Respiratory distress describes symptoms related to breathing problems. There can be many causes of respiratory distress in children. Usually it is caused by infections, chronic illness or a blocked airway. A child who was premature at birth or has been in the hospital for respiratory problems may be at greater risk.
When your child has to work hard to breathe, it can mean he or she is not getting enough oxygen to the lungs or is starting to get an infection.
Signs and symptoms
To know if your child may be in respiratory distress, look for the following signs and symptoms (Picture 1):
- Pale or bluish skin color - Check around the lips, eyes, hands and feet, especially the nail beds.
- Increased breathing rate - Count the number of breaths for one minute. Is your child breathing faster than usual?
- Retractions - Check to see if the chest pulls in with each breath, especially around the collarbone and around the ribs.
- Nasal flaring - Check to see if nostrils widen when breathing in.
- Noisy breathing - Listen for breathing that sounds like grunting
(“Ugh” sound), wheezing or like mucus is in the throat.
- Clammy skin – Feel your child's skin to see if it is cool but also sweaty. The head may be sweaty while the skin feels cool or clammy.
- Mood change – Check to see if your child is sleepier, difficult to wake, fussier than usual, or "just not acting like himself."

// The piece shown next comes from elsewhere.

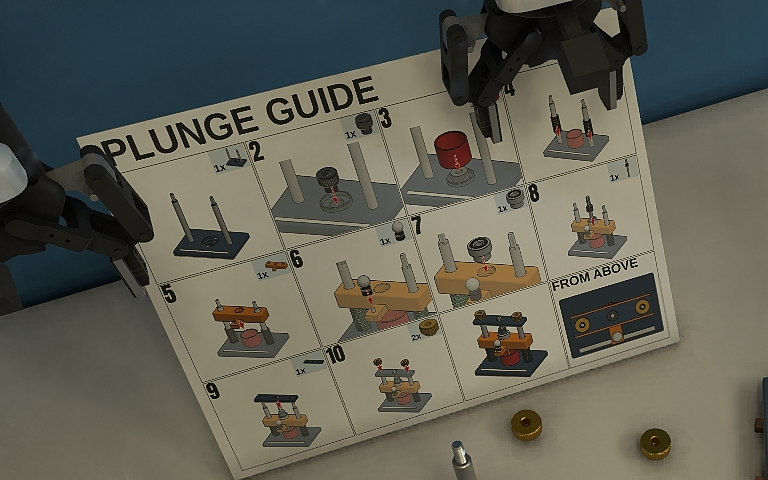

- Change in body position – Your child may change his posture to try to breathe easier, like leaning forward or tilting his head up or backwards.
What to do if your child is in respiratory distress
- Stay calm and reassure your child
- Place your child in a comfortable position, usually sitting up.
- If you think your child has a fever, take his temperature:
- in baby’s bottom (rectally) if under 4 months
- under the arm (axillary) if he is older than 4 months
- in the mouth (oral) if older than 4 years
When to call the doctor
Call the doctor if your child:
- shows any signs of respiratory distress
- has a fever
- rectal temperature is more than 100.4 F or less than 96.5 F if younger than 4 months
- axillary temperature is more than 103 F, if older than 4 months.
- oral temperature is more than 102 F for 3 days or more than 104 F, if older than 4 years
- has a cough and phlegm or drainage is thick and yellow-green colored
Call 911 or take your child to the nearest emergency room if your child’s lips or face turns bluish, if he is working hard to breathe or you think that your child’s life is in danger.
How to prevent respiratory infections
Not all breathing problems can be avoided. You can help prevent many respiratory infections by taking these steps:
- Do not smoke around your child or in places that he goes, even when he is not there. Children who are around smokers get twice as many respiratory infections and colds as those who do not live with smokers. Smoke residue can build up on surfaces in rooms and in cars.
- Keep places where your child will be dust-free.
- Do not use baby powder or cornstarch on your child. These things can irritate a baby's lungs.
- Everyone should practice good hand washing to prevent the spread of germs.
- If possible, keep your child away from people who are sick.